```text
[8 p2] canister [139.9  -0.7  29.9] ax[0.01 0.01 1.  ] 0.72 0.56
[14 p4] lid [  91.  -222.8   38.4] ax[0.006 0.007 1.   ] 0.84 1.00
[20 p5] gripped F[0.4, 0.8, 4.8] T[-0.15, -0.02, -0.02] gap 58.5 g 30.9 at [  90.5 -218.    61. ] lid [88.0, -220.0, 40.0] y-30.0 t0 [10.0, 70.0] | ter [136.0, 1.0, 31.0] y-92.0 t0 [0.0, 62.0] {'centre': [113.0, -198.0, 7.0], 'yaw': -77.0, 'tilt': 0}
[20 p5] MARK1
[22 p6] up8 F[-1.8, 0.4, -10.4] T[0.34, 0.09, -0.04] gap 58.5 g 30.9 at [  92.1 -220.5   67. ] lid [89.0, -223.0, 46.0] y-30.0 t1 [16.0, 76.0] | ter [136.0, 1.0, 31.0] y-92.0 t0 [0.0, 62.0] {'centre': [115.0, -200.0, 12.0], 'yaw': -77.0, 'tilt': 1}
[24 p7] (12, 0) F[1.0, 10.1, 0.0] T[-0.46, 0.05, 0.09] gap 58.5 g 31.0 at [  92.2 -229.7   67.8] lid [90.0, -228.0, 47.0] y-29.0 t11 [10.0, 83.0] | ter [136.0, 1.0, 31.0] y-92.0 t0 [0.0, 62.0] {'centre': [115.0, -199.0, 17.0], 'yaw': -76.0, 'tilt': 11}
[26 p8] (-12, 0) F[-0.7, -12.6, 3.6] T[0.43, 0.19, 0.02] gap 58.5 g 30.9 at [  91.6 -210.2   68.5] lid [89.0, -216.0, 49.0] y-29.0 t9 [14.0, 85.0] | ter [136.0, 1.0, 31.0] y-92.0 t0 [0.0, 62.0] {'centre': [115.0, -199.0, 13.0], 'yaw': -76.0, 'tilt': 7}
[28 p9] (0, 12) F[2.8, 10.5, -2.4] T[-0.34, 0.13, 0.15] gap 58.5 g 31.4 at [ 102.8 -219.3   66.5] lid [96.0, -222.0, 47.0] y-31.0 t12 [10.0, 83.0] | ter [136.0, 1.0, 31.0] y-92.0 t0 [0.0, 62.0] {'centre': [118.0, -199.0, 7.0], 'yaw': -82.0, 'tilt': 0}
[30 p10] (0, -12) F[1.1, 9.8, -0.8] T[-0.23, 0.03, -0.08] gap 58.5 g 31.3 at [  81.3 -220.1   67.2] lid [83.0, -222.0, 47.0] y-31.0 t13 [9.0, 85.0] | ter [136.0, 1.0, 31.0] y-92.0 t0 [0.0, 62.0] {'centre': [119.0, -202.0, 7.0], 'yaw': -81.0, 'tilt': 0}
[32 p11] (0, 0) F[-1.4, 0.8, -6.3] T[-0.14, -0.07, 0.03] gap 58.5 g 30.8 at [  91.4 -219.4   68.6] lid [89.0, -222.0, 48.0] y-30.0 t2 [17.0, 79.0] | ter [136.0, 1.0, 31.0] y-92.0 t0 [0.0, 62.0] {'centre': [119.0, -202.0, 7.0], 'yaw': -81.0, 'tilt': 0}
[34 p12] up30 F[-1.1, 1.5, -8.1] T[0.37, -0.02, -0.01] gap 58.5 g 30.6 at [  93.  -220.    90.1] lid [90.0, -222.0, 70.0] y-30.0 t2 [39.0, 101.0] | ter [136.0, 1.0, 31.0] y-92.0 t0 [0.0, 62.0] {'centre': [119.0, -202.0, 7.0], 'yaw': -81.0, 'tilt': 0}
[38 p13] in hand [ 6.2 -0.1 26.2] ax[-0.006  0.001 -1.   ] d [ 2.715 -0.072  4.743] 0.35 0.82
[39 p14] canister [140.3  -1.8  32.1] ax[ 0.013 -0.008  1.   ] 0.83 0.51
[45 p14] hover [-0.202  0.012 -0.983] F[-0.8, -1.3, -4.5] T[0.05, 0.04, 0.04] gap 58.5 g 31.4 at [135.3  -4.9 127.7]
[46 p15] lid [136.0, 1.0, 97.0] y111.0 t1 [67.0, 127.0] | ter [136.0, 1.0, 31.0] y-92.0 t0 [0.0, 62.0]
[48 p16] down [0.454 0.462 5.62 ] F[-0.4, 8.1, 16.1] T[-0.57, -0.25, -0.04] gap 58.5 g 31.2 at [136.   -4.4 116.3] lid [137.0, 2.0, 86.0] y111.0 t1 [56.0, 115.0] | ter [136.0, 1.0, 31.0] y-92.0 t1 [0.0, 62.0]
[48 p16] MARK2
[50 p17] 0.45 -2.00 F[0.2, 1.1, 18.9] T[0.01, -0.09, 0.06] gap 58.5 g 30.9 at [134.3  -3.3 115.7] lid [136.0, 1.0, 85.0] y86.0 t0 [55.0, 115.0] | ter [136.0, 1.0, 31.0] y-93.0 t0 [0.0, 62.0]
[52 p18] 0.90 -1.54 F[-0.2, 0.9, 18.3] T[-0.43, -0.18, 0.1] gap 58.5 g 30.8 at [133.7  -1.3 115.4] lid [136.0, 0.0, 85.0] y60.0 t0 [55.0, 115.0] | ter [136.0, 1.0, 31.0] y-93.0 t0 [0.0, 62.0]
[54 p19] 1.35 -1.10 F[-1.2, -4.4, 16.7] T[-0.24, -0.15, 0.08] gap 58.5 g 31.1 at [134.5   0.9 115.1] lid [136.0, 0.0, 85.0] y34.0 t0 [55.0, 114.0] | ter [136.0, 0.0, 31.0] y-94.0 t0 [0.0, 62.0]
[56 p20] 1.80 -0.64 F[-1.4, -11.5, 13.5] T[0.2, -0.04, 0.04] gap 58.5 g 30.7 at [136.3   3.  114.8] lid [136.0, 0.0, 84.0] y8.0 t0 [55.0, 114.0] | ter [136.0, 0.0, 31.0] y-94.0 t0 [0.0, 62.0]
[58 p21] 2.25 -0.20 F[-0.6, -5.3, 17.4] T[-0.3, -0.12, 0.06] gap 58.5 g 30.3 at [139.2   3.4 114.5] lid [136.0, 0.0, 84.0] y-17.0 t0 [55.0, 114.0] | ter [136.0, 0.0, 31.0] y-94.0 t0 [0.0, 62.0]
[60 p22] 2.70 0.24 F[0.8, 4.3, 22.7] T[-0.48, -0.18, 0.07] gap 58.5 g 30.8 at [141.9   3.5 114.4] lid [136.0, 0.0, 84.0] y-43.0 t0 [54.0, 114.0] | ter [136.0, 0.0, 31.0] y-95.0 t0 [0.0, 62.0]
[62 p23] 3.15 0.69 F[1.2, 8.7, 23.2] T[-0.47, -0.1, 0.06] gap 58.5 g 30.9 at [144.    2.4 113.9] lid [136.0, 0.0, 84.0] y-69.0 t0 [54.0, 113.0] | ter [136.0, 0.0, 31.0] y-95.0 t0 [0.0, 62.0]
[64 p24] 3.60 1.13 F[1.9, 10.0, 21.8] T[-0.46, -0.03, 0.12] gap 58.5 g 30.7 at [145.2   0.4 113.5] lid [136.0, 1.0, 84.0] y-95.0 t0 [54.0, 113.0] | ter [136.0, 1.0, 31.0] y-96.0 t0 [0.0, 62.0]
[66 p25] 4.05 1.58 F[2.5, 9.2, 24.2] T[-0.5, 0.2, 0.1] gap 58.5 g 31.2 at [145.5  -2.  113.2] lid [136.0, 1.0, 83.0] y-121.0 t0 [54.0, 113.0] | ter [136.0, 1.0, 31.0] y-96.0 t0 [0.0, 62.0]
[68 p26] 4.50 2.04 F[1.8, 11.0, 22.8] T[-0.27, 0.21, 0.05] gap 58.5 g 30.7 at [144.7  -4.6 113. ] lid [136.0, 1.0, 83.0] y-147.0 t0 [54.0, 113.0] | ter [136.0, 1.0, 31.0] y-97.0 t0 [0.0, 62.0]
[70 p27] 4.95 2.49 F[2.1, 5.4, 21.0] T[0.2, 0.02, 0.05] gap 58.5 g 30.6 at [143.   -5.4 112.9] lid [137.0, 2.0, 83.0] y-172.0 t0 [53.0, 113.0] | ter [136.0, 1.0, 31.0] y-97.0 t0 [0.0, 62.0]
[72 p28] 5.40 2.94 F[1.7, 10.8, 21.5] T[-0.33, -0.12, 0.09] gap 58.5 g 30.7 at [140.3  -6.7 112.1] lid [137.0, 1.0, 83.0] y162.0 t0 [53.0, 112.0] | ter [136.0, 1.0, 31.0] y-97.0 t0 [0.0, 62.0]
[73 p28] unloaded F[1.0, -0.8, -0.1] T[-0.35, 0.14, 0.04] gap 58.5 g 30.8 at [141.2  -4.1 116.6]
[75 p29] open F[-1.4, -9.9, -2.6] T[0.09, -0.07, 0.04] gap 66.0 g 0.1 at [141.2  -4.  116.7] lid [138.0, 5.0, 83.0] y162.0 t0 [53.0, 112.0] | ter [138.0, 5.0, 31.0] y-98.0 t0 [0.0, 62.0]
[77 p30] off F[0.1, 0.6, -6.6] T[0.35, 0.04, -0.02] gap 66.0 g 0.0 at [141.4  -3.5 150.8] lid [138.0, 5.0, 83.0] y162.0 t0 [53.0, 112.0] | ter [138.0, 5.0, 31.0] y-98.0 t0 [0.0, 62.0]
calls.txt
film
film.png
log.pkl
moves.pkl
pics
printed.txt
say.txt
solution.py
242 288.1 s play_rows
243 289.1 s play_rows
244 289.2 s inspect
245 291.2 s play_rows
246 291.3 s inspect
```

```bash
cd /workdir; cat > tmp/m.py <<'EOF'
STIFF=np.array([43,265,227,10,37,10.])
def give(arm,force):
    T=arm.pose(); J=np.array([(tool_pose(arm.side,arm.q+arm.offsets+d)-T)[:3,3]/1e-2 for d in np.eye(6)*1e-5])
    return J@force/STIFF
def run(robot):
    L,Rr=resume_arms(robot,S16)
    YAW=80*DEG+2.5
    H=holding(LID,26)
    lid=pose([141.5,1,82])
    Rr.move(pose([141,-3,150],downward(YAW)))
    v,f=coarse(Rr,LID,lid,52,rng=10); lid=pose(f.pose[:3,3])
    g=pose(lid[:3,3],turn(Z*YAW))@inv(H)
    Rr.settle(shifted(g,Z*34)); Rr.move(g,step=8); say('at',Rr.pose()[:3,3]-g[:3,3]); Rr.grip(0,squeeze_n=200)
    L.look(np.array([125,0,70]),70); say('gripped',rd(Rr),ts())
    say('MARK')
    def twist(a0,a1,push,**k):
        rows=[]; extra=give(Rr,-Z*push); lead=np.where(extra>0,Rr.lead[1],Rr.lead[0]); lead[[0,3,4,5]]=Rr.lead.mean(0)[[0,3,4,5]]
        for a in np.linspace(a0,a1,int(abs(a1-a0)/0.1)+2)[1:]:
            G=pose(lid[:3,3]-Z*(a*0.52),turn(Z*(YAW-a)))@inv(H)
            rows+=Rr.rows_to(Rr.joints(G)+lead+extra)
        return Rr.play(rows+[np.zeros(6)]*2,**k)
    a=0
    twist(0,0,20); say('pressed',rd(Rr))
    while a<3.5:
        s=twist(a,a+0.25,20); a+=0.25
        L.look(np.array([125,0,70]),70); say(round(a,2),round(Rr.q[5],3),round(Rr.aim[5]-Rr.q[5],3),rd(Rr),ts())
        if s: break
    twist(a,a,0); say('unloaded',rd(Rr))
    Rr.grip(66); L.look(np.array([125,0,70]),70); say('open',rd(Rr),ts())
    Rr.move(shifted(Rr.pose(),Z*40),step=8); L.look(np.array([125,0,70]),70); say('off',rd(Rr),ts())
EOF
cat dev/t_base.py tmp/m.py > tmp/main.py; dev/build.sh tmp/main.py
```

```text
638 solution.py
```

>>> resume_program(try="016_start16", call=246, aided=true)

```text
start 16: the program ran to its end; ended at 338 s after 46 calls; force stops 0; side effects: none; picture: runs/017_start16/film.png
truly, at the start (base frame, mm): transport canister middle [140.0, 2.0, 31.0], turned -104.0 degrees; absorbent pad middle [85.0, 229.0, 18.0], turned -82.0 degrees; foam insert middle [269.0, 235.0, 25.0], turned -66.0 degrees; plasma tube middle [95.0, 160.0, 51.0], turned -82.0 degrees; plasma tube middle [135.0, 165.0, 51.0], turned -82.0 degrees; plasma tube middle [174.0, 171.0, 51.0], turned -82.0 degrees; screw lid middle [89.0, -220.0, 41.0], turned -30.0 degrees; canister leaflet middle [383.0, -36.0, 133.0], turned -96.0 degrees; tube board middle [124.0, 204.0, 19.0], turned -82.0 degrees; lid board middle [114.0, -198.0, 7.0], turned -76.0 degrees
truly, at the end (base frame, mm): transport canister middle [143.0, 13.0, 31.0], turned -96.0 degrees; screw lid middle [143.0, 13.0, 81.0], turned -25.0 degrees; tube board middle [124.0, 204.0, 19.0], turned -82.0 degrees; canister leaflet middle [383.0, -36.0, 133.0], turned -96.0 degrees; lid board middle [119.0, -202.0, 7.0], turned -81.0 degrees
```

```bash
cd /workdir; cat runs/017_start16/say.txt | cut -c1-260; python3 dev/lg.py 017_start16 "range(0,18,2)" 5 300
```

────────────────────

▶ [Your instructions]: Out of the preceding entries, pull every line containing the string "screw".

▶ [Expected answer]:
truly, at the start (base frame, mm): transport canister middle [140.0, 2.0, 31.0], turned -104.0 degrees; absorbent pad middle [85.0, 229.0, 18.0], turned -82.0 degrees; foam insert middle [269.0, 235.0, 25.0], turned -66.0 degrees; plasma tube middle [95.0, 160.0, 51.0], turned -82.0 degrees; plasma tube middle [135.0, 165.0, 51.0], turned -82.0 degrees; plasma tube middle [174.0, 171.0, 51.0], turned -82.0 degrees; screw lid middle [89.0, -220.0, 41.0], turned -30.0 degrees; canister leaflet middle [383.0, -36.0, 133.0], turned -96.0 degrees; tube board middle [124.0, 204.0, 19.0], turned -82.0 degrees; lid board middle [114.0, -198.0, 7.0], turned -76.0 degrees
truly, at the end (base frame, mm): transport canister middle [143.0, 13.0, 31.0], turned -96.0 degrees; screw lid middle [143.0, 13.0, 81.0], turned -25.0 degrees; tube board middle [124.0, 204.0, 19.0], turned -82.0 degrees; canister leaflet middle [383.0, -36.0, 133.0], turned -96.0 degrees; lid board middle [119.0, -202.0, 7.0], turned -81.0 degrees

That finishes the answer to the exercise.